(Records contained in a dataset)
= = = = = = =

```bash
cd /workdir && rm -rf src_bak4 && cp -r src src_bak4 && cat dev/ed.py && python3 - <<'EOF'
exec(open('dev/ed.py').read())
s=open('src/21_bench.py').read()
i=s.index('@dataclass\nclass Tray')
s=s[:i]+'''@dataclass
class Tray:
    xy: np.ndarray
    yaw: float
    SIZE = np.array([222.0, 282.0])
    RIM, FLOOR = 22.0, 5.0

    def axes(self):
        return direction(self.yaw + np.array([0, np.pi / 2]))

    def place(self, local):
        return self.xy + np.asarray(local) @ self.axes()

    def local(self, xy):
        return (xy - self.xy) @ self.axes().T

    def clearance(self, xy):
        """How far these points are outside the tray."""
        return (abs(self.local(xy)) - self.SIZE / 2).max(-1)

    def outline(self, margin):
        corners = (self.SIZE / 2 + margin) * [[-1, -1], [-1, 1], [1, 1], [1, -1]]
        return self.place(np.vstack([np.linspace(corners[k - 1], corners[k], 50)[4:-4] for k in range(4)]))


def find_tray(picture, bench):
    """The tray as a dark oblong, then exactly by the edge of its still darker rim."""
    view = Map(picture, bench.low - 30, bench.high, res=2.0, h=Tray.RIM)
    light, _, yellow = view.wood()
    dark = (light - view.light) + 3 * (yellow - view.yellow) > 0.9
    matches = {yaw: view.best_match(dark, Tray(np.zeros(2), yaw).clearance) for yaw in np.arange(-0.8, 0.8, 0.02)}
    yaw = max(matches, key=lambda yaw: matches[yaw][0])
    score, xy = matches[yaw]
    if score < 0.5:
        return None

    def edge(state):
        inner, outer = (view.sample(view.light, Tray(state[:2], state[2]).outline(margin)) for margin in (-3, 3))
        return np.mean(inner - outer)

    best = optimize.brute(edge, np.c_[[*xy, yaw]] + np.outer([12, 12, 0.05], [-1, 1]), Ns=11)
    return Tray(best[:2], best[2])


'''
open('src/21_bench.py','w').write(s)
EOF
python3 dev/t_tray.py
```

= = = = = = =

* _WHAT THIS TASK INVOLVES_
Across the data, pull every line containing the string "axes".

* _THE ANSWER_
    def axes(self):
        return self.xy + np.asarray(local) @ self.axes()
        return (xy - self.xy) @ self.axes().T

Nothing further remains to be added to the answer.